A 2020 systematic review reported prediction of the HT could guide decision making in regards to consideration at thrombolysis decision point and concludes CTP is a useful prognostic tool for clinicians at the point of intervention decision making for AIS 12. This review, however, consisting of three prospective and nine retrospective studies, is subject to inaccuracy given the risk of bias and a high degree of heterogenicity in the selected studies. On the contrary, a large prospective trial with 545 patients treated with IV tPA or thrombectomy had CTP at admission, and day three follow-up looked at the ability of the technology to predict HT (by measurement of the blood-brain barrier permeability (BBBP). While univariate analysis associated BBBP measured by CTP as an independent predictor of HT, the multivariant analysis did not reproduce those findings, and the addition of BBBP as a variable did not change the AUC (0.77, 95% CI 0.71–0.83) of the model. The authors concluded BBBP measured by CTP did not improve prediction of HT, and improvements are needed before being considered “a useful addition to decision making” 20.
Most studies evaluating the role of CTP in AIS are retrospective with variability in inclusion and exclusion criteria, outcomes reported, and sampling procedures, which introduces a high risk for bias, heterogenicity, and overall reduced quality of evidence. The evidence for routine use of CTP for evaluation for AIS is low quality, and there is a need for high-quality evidence to determine the role it may play in AIS evaluation. The exception is the role of CTP for evaluation for patient selection for EVT.
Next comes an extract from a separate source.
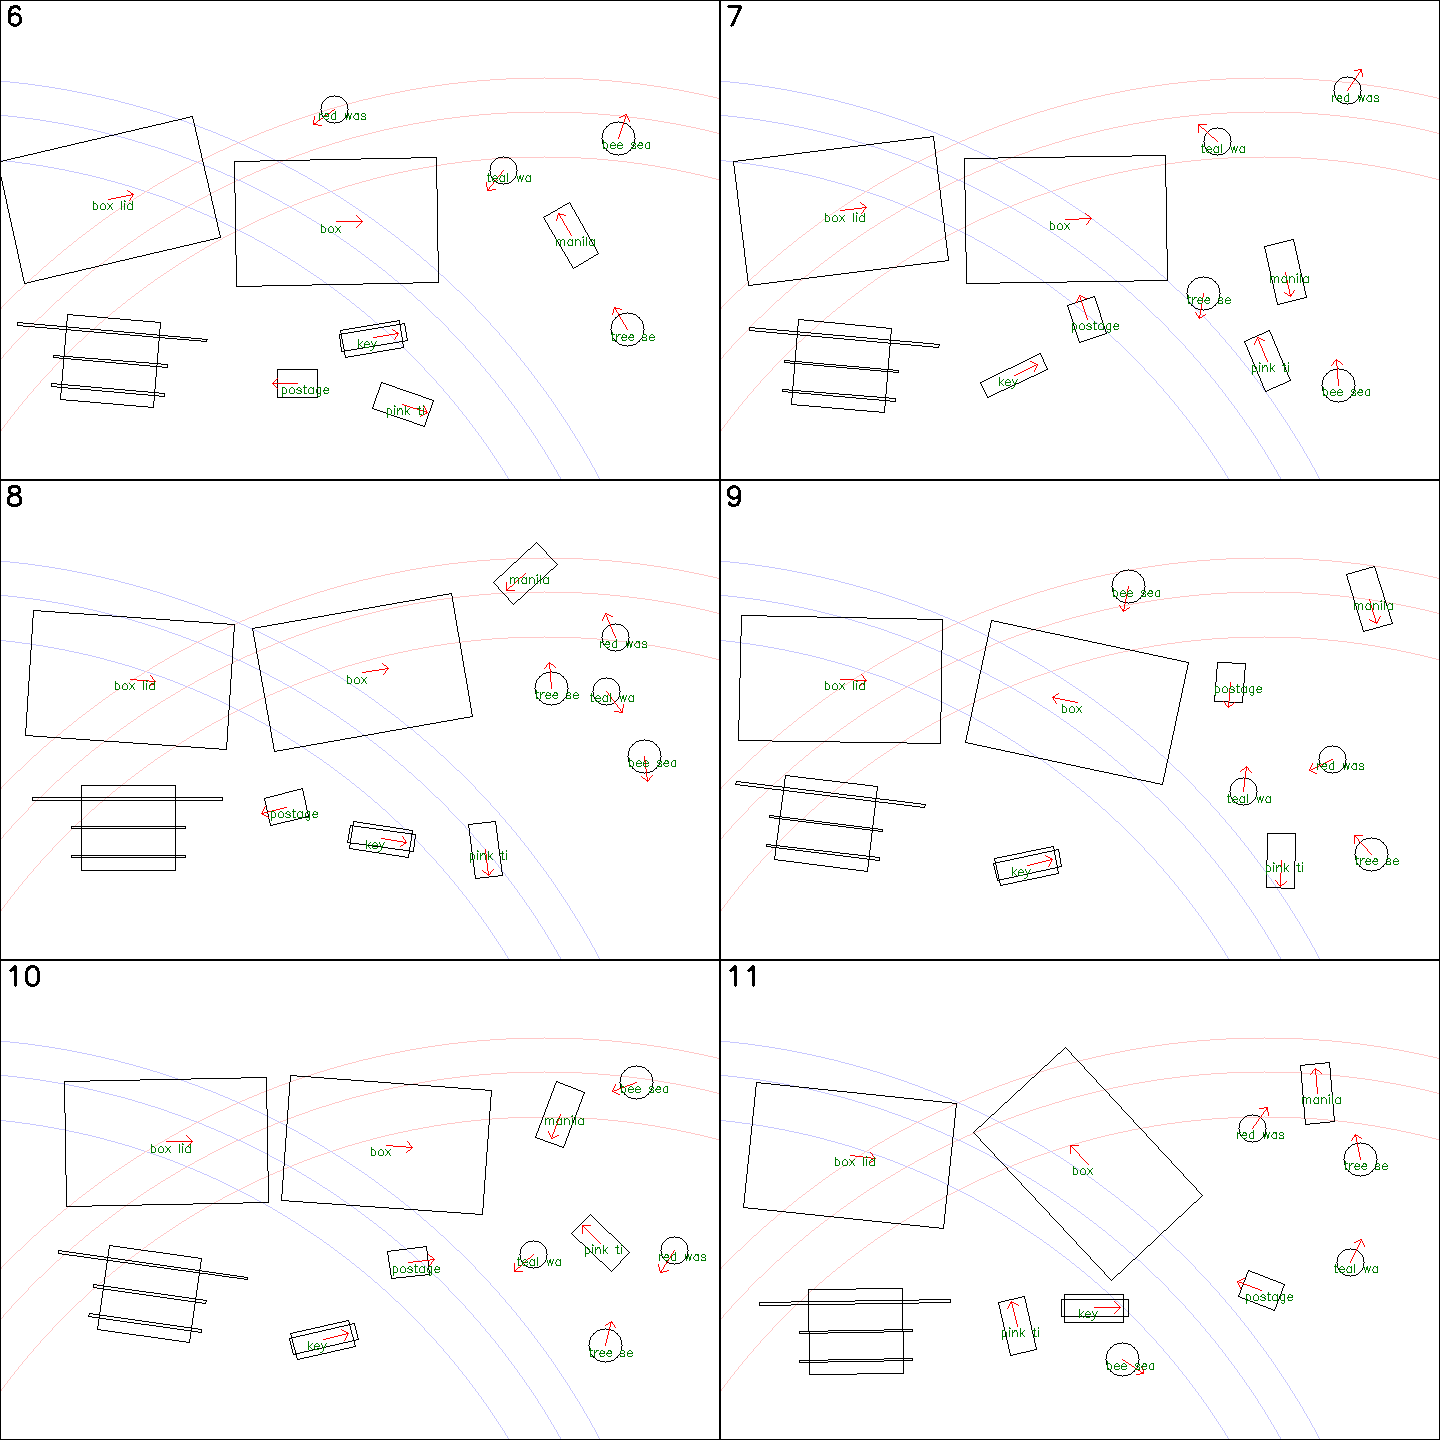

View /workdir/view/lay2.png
There are two level I randomized controlled trials (RCTs), which both conclude CTP is useful in determining eligibility for EVT in the late time period (6-24 hr.) of an acute (<24 hr.) ischemic stroke (AIS). The DAWN trial (DWI or CTP Assessment with Clinical Mismatch in the Triage of Wake-Up and Late Presenting Strokes Undergoing Neurointervention with Trevo) studied whether patients with a clinical deficit that is disproportionately severe relative to the infarct volume may benefit from late EVT9. See the table for key inclusion criteria. All patients had evidence of occlusion in ICA with CT or MRI imaging with CTP or DWI to determine infarct volume, and the cut-off values for clinical-core mismatch varied based on age, and NIHSS score ranging from 20-50mL. Patients were randomly assigned to EVT plus standard medical management (MM) (N=107, mean age 69.4 yr.) or to MM alone (N=99, mean age 70.7 yr.). Median National Institutes of Health Stroke Scale (NIHSS) score was 17 (moderate to severe stroke) for both groups. The trial was stopped for efficacy at the first interim analysis. At 90 days, the rate of functional independence, as defined by a score of 0-2 on the modified Rankin scale (mRS) of 0-6, was greater for EVT than MM (49% versus 13%; adjusted difference, 33%; 95% CI, 21–44; posterior probability of superiority >0.999). The rate of symptomatic intracranial hemorrhage did not differ significantly between the two groups (6% in the EVT group and 3% in the MM group, P=0.50), nor did 90-day mortality (19% and 18%, respectively; P=1.00).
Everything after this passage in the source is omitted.